Back in Episode 41, I explained what a stepper motor was and show some graphics here of what they look like. This is the cross section. It has a stator and a rotor. A simplified version of that looks like this where the stator is here with the windings going around it. It has two phases here and then there is a rotor that turns.
The skipping steps is when the synchronization between the electrical windings and the mechanical rotor go out of alignment. The electrical part of it can move faster than the mechanical part of it can respond, so that can make it lose synchronization. Skipping steps is simply a little bit of a misalignment, whereas a full-blown stalling is when the rotor stops, and the current continues on around the windings trying to command it to move with the rotor actually stopped. This could be because the electrical windings are trying to move faster than the rotor. It could also be because the amount of magnetic force that keeps them synchronized has been exceeded so that the mechanics are no longer attracted to the magnetism of the windings.

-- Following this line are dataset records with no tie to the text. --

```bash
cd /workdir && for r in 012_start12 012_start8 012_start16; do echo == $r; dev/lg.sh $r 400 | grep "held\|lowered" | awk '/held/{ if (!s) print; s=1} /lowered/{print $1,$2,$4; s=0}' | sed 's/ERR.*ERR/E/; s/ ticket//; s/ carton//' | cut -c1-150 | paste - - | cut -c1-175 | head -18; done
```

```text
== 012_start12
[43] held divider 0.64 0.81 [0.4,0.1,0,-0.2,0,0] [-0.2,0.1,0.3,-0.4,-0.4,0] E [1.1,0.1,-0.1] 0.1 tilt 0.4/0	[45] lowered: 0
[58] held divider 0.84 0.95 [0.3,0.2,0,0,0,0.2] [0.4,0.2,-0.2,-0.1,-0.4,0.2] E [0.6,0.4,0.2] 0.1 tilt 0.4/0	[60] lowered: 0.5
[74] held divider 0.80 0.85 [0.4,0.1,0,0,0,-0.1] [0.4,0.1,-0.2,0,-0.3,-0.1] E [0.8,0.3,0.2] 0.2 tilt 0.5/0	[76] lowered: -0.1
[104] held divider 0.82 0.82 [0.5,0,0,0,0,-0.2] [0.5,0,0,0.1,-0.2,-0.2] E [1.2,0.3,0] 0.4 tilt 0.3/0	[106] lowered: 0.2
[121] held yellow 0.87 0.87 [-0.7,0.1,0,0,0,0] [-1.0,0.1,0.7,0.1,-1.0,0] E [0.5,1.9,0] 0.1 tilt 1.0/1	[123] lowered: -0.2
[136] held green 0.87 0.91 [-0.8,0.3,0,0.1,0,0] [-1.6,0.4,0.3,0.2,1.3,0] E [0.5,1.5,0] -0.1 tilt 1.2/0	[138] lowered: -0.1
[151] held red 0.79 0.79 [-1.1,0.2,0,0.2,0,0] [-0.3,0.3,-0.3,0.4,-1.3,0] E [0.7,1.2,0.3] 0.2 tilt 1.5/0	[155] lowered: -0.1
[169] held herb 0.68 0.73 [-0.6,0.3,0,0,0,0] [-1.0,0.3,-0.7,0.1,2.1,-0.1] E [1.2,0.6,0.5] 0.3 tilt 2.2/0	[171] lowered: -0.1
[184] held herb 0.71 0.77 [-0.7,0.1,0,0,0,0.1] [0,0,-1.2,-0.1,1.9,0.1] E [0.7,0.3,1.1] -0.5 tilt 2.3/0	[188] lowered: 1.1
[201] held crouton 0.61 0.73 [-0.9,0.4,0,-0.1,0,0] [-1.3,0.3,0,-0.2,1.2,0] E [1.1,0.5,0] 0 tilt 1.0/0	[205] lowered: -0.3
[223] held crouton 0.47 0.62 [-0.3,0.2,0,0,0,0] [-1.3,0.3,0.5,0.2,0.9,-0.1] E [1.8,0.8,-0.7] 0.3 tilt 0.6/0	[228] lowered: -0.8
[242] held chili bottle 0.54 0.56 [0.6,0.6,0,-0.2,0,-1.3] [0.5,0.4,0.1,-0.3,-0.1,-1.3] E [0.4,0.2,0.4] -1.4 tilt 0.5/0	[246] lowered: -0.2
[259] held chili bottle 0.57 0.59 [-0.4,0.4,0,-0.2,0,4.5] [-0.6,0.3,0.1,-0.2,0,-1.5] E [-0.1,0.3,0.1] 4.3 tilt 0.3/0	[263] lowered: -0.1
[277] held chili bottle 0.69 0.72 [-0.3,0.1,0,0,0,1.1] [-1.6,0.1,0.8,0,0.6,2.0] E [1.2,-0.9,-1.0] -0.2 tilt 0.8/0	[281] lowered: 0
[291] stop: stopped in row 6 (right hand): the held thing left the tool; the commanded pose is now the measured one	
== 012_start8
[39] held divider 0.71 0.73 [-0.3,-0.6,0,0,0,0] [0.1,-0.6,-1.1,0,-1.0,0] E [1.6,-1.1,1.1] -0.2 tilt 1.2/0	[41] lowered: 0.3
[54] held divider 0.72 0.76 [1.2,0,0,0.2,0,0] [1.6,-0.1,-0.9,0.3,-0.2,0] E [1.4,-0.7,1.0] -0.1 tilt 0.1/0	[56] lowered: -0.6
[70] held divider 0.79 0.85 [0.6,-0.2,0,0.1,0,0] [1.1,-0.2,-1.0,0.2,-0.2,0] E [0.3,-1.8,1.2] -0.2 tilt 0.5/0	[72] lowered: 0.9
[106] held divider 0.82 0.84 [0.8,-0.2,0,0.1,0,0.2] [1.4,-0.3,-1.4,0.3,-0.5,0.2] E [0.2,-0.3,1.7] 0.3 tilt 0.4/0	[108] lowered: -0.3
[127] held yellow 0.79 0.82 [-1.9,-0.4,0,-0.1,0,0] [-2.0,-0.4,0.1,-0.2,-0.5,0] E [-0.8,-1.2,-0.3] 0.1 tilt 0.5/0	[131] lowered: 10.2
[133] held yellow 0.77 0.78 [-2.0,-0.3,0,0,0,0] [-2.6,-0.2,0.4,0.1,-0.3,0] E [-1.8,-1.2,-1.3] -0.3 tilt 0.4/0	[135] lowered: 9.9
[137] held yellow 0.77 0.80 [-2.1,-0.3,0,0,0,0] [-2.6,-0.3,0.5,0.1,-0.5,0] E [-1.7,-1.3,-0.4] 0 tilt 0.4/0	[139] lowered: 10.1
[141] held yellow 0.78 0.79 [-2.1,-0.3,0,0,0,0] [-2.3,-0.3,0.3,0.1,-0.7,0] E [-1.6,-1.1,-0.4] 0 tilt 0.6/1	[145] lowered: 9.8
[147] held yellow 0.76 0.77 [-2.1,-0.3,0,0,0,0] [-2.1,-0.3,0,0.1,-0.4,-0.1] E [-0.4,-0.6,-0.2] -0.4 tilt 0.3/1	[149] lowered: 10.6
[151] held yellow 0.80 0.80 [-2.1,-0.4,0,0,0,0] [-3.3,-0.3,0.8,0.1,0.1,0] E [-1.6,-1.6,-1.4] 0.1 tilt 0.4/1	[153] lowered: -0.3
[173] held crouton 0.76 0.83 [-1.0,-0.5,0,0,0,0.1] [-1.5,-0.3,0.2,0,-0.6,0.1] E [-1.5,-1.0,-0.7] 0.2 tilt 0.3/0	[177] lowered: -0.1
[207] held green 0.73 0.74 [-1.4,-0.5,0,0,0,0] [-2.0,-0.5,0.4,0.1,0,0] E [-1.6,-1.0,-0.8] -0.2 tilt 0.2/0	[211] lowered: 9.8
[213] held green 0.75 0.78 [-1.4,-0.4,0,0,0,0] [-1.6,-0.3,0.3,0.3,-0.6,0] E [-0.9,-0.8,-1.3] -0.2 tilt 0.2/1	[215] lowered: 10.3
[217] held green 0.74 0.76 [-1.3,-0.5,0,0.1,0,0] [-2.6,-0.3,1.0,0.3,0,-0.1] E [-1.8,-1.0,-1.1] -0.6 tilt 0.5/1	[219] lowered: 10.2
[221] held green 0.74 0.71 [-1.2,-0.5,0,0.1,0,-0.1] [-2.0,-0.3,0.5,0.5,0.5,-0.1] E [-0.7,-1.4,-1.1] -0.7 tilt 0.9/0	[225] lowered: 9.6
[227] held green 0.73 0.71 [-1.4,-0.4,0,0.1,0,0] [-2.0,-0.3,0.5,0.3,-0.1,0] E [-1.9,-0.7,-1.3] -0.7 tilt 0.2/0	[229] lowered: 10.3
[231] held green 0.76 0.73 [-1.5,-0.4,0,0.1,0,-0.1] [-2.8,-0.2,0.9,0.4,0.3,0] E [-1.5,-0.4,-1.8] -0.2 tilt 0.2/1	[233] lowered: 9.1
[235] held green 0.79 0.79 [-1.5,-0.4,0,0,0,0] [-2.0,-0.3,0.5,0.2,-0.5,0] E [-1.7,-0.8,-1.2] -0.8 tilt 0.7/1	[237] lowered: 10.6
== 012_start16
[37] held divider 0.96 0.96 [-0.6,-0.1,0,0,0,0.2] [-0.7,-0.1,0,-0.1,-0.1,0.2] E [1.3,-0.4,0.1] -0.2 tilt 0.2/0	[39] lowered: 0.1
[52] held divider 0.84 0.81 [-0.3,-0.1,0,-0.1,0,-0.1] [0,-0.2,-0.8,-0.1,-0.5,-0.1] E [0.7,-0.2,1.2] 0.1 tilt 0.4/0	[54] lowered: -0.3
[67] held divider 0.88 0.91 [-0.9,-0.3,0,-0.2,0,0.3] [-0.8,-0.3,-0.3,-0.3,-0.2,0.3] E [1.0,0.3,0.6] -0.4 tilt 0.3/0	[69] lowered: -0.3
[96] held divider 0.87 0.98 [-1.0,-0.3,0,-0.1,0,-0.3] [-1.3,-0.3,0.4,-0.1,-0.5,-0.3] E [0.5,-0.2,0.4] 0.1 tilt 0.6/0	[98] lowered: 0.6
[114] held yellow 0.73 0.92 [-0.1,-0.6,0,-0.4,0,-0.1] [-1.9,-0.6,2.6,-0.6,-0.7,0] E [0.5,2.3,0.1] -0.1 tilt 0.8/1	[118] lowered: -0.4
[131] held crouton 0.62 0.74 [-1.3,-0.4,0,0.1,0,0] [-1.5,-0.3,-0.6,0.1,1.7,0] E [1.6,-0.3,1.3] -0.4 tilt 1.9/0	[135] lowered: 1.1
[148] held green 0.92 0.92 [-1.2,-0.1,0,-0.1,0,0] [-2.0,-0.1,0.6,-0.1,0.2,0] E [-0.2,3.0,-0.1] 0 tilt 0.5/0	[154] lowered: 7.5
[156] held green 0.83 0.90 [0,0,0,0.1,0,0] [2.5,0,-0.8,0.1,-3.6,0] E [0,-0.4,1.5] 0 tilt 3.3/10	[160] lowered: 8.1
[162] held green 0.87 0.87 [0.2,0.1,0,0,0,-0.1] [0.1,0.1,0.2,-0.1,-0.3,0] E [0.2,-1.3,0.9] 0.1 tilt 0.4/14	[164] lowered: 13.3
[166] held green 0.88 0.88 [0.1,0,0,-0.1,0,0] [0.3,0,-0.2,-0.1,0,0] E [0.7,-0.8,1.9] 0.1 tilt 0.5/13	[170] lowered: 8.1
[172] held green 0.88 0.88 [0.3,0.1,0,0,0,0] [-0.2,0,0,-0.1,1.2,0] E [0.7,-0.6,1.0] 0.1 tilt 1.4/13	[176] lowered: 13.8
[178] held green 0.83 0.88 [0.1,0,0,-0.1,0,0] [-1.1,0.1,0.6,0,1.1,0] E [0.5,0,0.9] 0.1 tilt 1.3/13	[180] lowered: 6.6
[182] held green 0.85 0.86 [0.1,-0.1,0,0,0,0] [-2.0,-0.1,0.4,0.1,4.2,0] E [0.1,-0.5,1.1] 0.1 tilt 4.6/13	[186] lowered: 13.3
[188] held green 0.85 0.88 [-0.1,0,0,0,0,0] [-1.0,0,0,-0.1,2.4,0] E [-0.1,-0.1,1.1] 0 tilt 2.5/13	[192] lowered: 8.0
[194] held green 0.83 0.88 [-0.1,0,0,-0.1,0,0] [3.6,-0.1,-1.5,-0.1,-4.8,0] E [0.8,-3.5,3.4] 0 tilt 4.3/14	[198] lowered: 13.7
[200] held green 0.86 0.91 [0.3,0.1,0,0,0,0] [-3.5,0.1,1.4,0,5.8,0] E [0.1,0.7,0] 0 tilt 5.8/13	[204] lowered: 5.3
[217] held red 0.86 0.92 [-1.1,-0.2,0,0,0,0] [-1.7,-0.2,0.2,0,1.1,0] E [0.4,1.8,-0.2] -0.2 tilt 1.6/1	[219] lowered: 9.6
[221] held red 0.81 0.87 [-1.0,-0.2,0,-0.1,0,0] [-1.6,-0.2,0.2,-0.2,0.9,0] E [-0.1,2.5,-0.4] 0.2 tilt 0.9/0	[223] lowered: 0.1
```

Let's take a look at a speed/torque curve here. With the speed on the bottom here, there are two different curves. There are 170-volt curves for Series and Parallel windings. That's another conversation, but it shows two different curves. And then here is the torque. So perhaps your application needs this much speed and torque and it works just fine. If you need more torque here, clearly that is going to stall. It is not going to work because the motor cannot produce that much torque. What about here? Again, you need more torque at this speed than this motor can produce. Well here again it requires more speed and more torque than this motor can produce. But what about here? Perhaps you are looking at this curve for the Parallel winding, but you have actually configured it in Series. If you are expecting this much speed and torque, then you need to configure it for that instead of configuring it for Series. So, make sure that you are looking at the right curve. How about right here? This is just inside of this Series curve. Is that going to work? Well, it is pretty darn close, right on the hairy edge, right? How about here? Well, that's a little bit further inside of this Series curve, so that's probably going to work out better. That takes us to what Torque Margin is.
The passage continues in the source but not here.